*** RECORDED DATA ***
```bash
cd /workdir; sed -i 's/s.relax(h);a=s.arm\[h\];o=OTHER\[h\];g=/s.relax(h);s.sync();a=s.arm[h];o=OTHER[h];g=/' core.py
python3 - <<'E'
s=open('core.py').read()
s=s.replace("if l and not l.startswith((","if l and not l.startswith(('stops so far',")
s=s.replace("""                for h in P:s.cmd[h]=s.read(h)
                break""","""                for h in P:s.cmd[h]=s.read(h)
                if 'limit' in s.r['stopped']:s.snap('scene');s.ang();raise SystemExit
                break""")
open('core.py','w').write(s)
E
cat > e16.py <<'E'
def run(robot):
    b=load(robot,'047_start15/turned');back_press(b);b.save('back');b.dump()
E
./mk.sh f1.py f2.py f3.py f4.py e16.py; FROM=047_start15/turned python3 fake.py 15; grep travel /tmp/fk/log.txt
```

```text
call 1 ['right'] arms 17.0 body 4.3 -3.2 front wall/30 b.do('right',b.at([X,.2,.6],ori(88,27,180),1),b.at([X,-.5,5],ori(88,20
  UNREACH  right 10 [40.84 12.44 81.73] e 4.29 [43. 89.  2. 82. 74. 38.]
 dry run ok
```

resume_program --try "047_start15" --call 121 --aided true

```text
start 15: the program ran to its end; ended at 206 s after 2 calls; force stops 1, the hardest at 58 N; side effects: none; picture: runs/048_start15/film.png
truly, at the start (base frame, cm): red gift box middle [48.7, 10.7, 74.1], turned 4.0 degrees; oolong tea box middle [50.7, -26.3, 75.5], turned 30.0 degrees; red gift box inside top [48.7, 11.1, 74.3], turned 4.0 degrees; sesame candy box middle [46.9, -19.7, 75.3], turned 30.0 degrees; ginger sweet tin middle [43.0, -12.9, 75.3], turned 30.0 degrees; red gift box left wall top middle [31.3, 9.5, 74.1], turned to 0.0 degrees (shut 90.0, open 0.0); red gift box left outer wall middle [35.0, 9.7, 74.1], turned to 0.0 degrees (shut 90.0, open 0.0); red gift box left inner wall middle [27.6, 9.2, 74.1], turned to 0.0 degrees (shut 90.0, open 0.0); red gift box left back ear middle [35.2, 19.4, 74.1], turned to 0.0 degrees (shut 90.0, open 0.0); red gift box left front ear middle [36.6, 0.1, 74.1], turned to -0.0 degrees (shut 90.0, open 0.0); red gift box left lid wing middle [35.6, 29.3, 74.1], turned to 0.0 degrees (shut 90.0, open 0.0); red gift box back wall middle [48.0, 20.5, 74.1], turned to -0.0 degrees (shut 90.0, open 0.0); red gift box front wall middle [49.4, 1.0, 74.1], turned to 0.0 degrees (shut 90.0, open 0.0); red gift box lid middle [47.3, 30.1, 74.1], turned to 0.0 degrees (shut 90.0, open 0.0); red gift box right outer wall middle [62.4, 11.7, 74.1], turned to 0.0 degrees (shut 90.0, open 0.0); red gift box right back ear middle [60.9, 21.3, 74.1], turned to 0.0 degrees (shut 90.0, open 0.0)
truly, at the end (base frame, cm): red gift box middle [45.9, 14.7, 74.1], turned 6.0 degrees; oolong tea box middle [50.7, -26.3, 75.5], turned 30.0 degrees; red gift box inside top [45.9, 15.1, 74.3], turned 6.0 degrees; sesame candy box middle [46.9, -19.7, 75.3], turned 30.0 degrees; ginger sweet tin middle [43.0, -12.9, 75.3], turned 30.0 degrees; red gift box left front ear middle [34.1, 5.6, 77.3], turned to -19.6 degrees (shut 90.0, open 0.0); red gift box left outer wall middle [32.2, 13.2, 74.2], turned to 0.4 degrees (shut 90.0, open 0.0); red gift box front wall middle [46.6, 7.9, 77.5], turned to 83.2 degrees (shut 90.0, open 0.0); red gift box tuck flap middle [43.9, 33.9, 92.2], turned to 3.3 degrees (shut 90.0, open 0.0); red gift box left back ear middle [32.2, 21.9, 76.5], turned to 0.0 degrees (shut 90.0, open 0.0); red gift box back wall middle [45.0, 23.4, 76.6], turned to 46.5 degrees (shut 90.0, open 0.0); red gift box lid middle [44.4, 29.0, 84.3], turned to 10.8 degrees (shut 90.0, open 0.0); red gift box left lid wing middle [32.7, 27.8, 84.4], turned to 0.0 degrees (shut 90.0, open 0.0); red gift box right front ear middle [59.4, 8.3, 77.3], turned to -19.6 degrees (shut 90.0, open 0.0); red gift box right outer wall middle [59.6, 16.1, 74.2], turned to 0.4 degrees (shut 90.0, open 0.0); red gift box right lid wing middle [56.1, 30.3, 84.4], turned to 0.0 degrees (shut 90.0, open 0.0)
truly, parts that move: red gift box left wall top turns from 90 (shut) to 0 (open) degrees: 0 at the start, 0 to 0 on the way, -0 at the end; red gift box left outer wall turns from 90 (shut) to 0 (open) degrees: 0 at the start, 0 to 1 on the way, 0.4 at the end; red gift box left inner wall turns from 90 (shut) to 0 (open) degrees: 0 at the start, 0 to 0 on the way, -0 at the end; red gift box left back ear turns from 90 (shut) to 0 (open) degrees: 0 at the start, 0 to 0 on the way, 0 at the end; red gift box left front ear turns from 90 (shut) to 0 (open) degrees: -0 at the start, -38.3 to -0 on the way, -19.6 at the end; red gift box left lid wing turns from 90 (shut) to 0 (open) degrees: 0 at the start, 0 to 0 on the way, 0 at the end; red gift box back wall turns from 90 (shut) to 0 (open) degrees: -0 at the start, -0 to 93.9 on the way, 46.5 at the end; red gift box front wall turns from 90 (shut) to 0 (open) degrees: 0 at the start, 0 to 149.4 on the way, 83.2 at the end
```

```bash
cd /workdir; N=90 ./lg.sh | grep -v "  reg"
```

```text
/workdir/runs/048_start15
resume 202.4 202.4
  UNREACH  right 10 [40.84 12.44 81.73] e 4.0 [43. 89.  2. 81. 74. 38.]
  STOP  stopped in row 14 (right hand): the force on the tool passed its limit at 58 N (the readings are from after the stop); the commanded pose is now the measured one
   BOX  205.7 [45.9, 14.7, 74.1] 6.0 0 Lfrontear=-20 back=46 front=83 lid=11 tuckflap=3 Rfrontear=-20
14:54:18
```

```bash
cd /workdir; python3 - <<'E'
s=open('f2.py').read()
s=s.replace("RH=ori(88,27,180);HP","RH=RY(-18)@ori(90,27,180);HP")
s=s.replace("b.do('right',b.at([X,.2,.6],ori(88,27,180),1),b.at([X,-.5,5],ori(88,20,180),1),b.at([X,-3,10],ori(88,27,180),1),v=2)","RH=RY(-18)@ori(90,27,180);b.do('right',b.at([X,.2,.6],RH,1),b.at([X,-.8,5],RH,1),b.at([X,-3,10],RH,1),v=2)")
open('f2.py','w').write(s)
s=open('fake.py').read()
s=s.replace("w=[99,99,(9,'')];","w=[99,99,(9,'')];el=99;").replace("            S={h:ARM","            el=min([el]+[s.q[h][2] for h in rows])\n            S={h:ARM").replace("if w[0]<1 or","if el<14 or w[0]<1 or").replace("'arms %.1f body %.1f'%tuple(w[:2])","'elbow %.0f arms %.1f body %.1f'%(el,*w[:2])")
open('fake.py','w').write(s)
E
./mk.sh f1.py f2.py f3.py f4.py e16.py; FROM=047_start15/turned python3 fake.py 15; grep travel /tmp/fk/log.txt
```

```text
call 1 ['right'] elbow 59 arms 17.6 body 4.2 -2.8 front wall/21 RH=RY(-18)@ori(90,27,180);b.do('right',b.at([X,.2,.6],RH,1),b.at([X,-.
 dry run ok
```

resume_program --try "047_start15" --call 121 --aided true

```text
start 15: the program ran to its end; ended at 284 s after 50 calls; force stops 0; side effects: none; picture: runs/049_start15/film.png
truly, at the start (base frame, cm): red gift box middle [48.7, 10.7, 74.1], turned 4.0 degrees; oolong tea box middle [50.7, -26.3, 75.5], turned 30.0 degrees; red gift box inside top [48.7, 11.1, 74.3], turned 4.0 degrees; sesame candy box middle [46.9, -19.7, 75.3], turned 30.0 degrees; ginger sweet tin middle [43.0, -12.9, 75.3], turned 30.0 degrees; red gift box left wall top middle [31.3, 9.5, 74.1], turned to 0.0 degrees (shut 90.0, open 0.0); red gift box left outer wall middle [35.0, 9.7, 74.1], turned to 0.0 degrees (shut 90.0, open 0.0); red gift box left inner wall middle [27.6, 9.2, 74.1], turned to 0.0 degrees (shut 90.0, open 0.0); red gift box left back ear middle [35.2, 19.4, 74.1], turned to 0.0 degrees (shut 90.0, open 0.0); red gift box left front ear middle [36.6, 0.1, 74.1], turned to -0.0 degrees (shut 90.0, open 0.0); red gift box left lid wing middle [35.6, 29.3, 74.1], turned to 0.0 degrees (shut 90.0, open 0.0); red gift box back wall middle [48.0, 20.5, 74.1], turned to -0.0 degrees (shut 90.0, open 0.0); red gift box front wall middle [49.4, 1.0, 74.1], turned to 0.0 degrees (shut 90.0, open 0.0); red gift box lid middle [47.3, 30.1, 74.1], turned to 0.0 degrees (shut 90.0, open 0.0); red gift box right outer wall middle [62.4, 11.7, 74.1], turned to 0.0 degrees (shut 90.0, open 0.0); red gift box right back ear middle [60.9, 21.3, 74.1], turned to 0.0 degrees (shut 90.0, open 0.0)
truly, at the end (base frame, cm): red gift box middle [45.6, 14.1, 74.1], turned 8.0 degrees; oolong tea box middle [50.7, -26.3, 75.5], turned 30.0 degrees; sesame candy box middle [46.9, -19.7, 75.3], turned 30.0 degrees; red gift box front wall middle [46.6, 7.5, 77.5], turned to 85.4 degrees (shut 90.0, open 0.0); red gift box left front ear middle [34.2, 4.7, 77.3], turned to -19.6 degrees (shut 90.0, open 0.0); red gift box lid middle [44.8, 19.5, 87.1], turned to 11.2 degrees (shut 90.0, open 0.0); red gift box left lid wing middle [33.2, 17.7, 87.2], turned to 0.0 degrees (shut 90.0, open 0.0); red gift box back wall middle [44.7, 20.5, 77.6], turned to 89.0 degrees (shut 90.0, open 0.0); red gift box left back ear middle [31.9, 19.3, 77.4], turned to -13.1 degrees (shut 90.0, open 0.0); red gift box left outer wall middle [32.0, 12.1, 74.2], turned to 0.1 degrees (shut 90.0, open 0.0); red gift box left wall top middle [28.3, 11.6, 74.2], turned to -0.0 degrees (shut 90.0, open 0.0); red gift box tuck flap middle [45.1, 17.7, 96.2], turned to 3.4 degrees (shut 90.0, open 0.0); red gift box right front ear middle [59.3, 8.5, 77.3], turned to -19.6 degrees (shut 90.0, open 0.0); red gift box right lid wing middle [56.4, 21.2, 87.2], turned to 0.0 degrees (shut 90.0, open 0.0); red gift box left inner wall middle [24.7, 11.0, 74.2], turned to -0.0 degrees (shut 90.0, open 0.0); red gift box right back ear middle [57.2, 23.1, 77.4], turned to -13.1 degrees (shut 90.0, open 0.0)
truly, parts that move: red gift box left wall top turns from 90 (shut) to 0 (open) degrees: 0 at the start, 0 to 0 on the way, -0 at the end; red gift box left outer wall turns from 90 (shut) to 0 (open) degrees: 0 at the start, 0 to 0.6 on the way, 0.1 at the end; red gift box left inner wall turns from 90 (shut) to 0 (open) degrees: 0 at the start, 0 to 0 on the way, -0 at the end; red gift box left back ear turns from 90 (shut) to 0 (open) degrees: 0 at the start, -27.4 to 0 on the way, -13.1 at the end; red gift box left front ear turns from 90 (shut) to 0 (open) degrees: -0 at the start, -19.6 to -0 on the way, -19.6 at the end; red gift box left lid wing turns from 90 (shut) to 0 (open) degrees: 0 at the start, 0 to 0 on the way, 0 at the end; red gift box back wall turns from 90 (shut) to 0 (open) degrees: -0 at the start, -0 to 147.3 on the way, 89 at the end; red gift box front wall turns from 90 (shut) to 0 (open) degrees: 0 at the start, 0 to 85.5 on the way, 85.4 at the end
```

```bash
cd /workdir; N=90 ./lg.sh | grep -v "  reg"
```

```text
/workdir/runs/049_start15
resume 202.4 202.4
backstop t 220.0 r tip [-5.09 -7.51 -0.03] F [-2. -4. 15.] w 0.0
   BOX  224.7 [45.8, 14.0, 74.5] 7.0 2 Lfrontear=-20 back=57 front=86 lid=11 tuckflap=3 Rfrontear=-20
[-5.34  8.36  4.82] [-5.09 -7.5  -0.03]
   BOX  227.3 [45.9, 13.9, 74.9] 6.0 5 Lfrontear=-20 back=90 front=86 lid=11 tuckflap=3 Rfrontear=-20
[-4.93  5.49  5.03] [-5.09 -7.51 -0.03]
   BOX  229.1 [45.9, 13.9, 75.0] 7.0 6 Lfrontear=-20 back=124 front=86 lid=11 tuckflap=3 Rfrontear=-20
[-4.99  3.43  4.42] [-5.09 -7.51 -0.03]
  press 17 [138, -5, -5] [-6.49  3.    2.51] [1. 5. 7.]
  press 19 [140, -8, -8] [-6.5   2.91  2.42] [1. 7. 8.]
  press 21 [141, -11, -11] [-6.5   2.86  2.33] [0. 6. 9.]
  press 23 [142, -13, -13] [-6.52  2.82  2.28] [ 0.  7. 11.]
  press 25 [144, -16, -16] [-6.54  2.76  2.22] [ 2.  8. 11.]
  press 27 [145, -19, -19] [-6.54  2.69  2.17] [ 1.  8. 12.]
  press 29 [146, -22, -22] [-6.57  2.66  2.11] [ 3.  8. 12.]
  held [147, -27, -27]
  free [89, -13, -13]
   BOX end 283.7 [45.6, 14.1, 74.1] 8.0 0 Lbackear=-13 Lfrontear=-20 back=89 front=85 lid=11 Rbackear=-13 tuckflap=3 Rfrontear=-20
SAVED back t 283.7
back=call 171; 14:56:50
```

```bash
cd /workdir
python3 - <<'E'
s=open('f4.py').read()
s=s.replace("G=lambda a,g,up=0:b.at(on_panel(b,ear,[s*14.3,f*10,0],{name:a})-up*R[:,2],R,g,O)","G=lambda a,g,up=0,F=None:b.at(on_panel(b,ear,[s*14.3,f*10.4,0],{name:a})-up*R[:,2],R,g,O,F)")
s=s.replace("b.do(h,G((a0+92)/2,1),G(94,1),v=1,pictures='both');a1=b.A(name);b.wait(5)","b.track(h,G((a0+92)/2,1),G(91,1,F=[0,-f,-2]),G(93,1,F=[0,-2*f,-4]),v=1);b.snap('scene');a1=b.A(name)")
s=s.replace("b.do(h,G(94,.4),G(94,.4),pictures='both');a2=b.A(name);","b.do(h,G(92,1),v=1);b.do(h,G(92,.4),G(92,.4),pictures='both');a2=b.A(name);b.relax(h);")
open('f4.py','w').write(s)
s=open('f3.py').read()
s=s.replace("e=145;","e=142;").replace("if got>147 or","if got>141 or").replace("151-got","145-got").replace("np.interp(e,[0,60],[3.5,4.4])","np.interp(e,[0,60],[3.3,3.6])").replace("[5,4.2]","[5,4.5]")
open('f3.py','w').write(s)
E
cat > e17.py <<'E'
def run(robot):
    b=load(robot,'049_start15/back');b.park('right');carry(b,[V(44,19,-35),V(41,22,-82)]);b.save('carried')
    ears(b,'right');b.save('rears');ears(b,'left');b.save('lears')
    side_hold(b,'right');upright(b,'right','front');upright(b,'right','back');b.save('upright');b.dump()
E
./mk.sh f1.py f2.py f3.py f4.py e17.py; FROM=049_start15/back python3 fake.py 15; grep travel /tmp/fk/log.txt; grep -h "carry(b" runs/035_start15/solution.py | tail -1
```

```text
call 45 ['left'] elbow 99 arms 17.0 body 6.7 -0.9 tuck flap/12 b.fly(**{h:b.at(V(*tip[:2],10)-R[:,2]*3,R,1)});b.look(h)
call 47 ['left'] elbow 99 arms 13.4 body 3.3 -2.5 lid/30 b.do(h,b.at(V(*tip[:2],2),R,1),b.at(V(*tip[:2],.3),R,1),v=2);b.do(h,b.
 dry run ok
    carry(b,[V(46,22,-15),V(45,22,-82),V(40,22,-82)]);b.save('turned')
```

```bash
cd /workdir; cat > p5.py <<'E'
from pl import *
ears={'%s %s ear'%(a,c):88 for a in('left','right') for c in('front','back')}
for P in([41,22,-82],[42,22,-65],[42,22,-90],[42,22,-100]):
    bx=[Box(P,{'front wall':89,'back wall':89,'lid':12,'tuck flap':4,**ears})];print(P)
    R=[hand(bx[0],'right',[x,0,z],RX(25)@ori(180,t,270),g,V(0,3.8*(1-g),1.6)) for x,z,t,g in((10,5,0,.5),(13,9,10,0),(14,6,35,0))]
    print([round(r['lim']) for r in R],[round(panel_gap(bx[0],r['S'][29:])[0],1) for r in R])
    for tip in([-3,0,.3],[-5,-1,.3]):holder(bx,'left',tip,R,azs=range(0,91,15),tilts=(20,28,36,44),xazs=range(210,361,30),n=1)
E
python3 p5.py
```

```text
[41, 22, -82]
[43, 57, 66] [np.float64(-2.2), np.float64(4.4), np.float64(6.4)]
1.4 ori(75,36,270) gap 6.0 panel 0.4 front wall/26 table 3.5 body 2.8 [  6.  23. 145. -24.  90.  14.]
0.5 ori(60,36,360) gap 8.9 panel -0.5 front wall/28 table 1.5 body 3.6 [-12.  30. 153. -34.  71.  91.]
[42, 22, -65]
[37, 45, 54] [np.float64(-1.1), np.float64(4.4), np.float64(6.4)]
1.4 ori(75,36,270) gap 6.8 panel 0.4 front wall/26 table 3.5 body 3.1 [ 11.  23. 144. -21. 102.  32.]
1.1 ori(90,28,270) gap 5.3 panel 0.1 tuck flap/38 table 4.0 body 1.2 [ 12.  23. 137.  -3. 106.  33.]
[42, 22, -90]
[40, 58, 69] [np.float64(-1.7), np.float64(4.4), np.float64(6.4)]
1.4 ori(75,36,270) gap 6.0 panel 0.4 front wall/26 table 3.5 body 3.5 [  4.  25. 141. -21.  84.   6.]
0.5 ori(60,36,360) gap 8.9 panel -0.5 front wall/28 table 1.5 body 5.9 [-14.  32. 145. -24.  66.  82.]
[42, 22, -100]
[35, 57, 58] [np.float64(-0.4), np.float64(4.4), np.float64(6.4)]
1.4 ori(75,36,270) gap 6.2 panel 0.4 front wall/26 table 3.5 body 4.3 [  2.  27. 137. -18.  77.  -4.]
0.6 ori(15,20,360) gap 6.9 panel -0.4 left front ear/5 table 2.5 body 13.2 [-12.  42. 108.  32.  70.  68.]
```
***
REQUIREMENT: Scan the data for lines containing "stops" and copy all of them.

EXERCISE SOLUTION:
s=s.replace("if l and not l.startswith((","if l and not l.startswith(('stops so far',")
start 15: the program ran to its end; ended at 206 s after 2 calls; force stops 1, the hardest at 58 N; side effects: none; picture: runs/048_start15/film.png
start 15: the program ran to its end; ended at 284 s after 50 calls; force stops 0; side effects: none; picture: runs/049_start15/film.png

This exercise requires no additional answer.